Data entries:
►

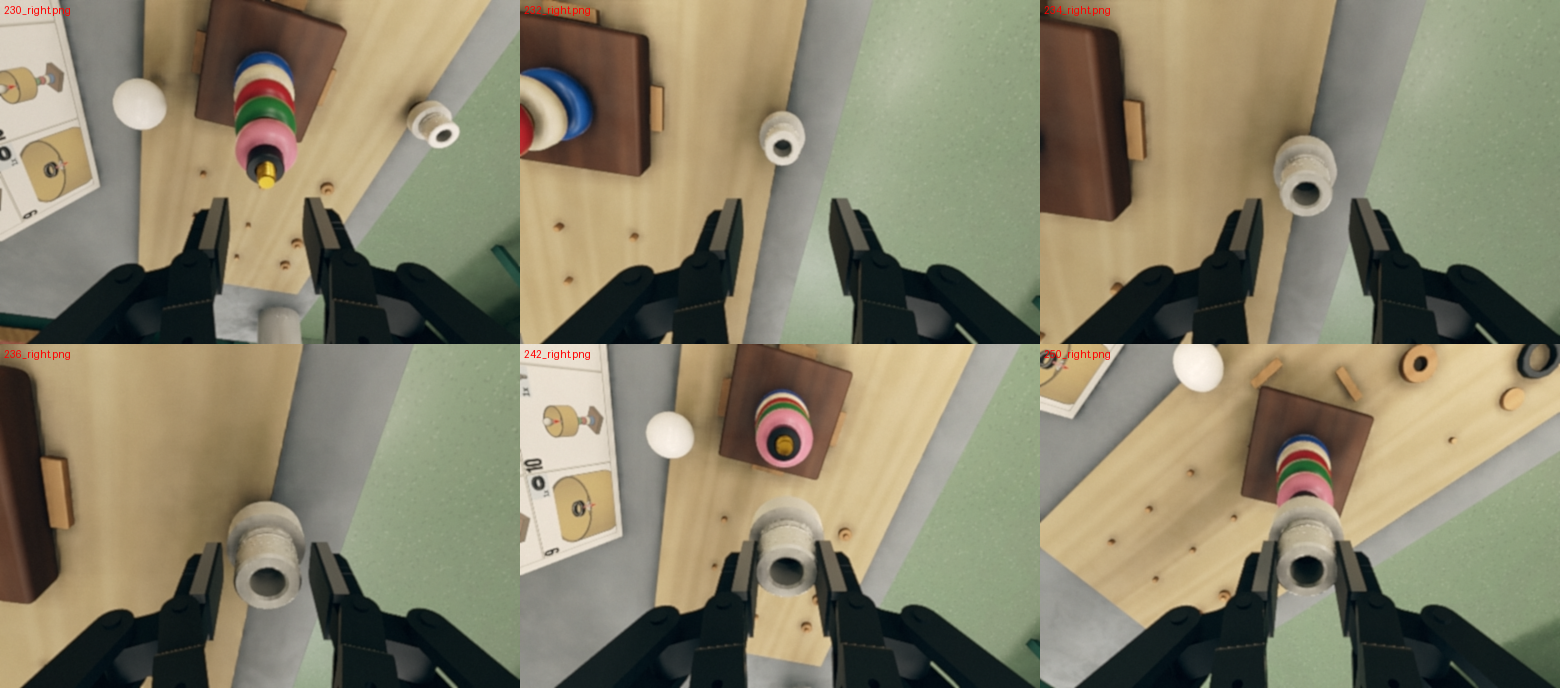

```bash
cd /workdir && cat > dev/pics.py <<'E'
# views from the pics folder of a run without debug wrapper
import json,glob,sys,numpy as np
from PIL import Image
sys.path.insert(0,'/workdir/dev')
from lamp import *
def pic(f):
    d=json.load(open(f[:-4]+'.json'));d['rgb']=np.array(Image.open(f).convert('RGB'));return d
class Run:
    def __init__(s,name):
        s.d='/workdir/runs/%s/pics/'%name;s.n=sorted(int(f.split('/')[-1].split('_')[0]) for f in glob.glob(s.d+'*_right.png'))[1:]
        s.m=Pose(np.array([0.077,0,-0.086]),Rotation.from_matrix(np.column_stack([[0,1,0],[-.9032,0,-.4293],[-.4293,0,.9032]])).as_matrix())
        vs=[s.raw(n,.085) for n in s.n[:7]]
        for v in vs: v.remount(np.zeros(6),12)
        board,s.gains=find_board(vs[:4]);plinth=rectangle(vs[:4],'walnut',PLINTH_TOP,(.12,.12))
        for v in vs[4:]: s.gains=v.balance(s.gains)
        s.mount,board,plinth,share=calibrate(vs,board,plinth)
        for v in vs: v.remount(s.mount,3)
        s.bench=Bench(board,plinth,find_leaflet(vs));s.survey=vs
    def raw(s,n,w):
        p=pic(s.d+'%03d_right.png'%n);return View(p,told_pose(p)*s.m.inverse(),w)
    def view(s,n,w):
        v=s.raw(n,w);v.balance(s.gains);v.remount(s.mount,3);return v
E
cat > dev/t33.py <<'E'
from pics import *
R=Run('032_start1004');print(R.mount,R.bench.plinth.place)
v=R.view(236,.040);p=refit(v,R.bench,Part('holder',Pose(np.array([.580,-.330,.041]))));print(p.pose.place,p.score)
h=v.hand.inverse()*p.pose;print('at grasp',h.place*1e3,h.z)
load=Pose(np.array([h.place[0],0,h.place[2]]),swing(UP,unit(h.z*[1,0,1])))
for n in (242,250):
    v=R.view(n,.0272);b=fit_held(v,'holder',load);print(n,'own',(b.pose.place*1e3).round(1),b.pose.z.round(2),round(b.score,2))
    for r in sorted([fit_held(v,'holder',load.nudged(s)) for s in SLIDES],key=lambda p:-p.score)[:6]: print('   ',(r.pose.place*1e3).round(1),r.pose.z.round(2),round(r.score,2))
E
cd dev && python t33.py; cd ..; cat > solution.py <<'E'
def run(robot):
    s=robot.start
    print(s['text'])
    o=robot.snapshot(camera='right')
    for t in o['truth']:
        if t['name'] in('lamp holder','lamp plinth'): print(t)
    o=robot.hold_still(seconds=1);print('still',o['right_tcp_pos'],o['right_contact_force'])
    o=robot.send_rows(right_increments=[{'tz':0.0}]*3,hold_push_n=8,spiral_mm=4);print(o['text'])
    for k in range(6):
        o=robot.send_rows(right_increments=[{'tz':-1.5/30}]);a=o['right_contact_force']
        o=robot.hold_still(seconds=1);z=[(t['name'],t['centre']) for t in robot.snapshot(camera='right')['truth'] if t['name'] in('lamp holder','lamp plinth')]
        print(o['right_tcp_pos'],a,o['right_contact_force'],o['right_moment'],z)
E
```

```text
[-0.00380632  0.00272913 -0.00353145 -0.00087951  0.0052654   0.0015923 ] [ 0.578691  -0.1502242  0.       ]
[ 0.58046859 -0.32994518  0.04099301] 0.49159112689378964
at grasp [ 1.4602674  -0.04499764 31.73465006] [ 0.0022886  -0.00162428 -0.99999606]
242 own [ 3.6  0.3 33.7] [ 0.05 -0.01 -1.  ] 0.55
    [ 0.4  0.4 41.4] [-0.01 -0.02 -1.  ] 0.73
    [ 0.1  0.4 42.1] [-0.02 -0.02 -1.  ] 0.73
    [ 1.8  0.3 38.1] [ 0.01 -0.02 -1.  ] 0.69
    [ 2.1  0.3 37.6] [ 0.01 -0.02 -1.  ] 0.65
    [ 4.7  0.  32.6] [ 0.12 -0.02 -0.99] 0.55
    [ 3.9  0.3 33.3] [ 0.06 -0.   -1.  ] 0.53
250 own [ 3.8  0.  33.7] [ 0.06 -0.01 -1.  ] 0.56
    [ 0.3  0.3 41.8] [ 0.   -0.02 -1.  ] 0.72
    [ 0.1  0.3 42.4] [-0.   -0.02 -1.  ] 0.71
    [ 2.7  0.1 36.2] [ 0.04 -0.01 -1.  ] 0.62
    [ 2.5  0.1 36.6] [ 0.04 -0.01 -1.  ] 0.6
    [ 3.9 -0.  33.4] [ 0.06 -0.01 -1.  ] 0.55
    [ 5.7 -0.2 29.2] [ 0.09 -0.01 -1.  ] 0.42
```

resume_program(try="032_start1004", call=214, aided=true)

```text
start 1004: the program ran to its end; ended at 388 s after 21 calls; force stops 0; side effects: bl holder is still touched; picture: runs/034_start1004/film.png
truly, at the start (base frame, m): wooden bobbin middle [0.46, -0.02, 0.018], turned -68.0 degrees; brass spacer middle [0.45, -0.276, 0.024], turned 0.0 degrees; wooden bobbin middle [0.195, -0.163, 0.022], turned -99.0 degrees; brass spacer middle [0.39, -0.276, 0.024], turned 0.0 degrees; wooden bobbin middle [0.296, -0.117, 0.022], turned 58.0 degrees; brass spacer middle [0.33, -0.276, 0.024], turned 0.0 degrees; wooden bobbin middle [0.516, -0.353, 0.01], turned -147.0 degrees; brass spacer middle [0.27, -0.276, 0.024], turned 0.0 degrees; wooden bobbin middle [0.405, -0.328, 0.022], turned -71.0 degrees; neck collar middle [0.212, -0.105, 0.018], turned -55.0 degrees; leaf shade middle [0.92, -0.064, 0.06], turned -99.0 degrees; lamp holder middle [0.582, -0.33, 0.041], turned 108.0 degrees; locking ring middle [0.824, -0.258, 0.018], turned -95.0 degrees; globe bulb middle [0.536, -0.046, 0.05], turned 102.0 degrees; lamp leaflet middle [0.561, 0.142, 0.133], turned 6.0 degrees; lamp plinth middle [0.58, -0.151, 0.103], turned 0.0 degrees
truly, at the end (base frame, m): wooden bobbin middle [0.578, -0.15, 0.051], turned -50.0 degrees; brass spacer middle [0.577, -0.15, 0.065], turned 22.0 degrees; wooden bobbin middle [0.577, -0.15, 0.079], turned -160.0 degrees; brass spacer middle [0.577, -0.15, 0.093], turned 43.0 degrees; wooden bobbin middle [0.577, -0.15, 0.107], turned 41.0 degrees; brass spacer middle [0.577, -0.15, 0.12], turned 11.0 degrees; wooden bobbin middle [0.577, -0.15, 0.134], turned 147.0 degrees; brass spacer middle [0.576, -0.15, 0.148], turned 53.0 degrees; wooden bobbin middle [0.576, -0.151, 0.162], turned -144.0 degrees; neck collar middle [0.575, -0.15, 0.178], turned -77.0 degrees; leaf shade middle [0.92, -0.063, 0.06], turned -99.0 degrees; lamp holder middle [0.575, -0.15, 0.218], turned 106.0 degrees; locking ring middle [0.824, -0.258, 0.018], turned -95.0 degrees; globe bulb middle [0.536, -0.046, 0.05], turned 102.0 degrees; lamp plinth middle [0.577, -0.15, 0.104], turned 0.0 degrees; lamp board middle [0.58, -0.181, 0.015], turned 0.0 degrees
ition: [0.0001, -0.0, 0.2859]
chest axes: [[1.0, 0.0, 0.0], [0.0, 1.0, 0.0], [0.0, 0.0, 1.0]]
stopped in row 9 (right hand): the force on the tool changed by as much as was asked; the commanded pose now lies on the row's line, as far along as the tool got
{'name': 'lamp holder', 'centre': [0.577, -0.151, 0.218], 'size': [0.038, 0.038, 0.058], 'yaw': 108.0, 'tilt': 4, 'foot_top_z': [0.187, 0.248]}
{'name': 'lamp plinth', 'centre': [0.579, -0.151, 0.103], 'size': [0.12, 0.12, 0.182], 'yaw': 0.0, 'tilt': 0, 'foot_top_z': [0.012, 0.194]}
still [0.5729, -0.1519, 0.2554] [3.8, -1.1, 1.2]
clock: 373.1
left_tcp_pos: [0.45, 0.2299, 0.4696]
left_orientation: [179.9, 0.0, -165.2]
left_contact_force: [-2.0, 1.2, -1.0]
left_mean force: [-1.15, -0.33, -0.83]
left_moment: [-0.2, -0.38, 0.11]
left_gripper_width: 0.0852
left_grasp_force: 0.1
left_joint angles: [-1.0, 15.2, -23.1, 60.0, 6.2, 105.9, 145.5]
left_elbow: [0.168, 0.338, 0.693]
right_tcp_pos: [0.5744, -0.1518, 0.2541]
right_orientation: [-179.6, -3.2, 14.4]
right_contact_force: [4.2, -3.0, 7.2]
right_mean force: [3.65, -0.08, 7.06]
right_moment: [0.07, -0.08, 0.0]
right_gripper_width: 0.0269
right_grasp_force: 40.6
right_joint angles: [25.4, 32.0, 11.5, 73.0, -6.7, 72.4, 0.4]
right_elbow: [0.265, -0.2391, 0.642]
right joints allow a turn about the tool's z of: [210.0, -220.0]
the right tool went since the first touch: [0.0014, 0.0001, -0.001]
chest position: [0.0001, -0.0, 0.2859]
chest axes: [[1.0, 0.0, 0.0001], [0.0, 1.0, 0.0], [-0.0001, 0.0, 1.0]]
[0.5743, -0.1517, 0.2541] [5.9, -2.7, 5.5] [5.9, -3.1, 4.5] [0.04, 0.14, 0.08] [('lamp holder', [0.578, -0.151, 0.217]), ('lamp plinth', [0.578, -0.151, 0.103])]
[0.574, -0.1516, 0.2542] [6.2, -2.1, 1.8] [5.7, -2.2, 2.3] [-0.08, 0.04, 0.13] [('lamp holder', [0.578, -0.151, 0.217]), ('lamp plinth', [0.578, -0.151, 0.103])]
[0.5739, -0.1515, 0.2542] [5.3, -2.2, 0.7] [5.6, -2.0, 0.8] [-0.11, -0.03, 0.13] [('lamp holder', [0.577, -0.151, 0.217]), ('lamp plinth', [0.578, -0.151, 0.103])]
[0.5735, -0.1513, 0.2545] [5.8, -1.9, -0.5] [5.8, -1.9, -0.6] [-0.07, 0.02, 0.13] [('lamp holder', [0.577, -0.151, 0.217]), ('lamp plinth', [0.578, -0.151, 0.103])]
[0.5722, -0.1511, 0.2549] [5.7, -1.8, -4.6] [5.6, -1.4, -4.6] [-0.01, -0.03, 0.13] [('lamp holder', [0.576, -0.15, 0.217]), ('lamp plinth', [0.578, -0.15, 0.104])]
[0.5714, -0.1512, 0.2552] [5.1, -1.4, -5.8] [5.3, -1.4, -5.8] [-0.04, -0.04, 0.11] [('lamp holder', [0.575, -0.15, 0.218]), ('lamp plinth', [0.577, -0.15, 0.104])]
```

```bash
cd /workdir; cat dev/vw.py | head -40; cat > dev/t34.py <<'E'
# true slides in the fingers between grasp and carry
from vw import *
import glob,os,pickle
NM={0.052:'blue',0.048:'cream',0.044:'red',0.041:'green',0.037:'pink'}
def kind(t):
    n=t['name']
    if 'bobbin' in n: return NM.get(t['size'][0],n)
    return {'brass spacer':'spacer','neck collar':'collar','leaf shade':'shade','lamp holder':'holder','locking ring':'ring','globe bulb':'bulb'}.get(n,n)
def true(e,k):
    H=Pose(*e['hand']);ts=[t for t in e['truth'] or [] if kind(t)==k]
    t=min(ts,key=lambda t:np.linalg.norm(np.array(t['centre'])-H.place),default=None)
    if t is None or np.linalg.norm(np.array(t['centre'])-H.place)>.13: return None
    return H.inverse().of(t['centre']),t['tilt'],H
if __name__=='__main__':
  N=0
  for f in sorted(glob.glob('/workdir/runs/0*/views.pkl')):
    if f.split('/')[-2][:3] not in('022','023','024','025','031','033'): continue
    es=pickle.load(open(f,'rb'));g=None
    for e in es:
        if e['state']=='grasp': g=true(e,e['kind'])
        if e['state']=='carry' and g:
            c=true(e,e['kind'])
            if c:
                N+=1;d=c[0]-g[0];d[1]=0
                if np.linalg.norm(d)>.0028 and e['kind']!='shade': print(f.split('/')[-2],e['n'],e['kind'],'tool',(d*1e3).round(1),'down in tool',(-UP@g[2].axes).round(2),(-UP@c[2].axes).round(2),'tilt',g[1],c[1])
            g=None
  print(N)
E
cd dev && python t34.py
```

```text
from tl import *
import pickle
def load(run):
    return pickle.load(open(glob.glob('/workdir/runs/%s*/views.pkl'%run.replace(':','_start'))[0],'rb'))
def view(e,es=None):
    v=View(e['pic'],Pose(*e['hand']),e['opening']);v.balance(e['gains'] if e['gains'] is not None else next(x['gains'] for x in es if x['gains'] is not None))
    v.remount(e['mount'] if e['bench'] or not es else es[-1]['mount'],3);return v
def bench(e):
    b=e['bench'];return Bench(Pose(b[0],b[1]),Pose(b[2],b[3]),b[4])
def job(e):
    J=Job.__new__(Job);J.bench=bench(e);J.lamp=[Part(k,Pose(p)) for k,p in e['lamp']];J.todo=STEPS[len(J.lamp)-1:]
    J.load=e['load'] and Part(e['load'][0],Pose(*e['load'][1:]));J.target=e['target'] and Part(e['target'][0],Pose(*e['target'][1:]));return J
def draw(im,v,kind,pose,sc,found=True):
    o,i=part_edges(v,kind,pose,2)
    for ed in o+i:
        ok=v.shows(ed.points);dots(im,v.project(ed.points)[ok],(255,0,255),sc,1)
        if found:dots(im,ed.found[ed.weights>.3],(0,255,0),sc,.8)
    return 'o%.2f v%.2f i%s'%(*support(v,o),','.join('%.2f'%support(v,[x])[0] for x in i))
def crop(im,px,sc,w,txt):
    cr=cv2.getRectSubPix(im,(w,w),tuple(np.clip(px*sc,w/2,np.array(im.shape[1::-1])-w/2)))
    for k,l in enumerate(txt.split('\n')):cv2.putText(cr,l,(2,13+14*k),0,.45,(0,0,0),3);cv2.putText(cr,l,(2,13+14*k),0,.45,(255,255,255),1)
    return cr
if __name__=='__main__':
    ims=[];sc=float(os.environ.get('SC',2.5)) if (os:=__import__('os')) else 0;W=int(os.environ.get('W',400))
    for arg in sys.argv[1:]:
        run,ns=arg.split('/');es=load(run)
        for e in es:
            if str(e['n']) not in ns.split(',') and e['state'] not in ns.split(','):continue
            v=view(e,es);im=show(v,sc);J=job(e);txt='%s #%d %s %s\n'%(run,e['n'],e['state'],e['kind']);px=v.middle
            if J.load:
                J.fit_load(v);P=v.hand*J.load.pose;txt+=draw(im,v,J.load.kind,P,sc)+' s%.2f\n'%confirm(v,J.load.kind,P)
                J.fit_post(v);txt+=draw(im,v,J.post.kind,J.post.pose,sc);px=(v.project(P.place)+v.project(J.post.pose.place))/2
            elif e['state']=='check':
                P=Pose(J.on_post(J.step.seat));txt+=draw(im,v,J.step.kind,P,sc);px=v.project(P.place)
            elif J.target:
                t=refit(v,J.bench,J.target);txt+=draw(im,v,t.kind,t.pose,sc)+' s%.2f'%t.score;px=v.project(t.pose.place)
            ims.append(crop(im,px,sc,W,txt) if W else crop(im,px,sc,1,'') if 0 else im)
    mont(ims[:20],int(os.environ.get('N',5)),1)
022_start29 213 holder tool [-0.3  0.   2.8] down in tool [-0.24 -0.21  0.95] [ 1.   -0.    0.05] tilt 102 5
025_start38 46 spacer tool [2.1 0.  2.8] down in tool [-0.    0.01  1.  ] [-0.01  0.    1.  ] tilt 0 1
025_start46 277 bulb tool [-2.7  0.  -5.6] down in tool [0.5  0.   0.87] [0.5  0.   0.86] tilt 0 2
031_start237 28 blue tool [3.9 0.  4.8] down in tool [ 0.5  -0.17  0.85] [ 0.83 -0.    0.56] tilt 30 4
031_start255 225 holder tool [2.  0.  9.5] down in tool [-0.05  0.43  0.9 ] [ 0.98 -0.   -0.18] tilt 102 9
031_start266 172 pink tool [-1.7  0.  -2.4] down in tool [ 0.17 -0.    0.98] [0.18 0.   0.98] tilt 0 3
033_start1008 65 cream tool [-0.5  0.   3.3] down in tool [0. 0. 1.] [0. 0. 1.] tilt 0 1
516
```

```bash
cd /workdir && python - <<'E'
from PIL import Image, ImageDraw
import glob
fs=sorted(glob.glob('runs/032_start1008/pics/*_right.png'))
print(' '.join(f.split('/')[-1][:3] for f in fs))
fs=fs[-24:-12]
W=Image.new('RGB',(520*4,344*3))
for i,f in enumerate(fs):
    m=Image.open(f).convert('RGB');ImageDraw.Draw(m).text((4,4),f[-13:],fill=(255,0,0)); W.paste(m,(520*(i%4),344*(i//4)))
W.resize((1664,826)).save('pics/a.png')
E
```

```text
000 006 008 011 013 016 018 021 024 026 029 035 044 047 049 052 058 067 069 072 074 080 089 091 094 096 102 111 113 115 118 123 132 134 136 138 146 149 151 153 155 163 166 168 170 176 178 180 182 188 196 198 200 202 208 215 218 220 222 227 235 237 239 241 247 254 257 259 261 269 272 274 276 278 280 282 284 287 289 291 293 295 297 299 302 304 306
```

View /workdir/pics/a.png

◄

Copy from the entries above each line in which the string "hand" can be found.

h=v.hand.inverse()*p.pose;print('at grasp',h.place*1e3,h.z)
stopped in row 9 (right hand): the force on the tool changed by as much as was asked; the commanded pose now lies on the row's line, as far along as the tool got
    H=Pose(*e['hand']);ts=[t for t in e['truth'] or [] if kind(t)==k]
    v=View(e['pic'],Pose(*e['hand']),e['opening']);v.balance(e['gains'] if e['gains'] is not None else next(x['gains'] for x in es if x['gains'] is not None))
                J.fit_load(v);P=v.hand*J.load.pose;txt+=draw(im,v,J.load.kind,P,sc)+' s%.2f\n'%confirm(v,J.load.kind,P)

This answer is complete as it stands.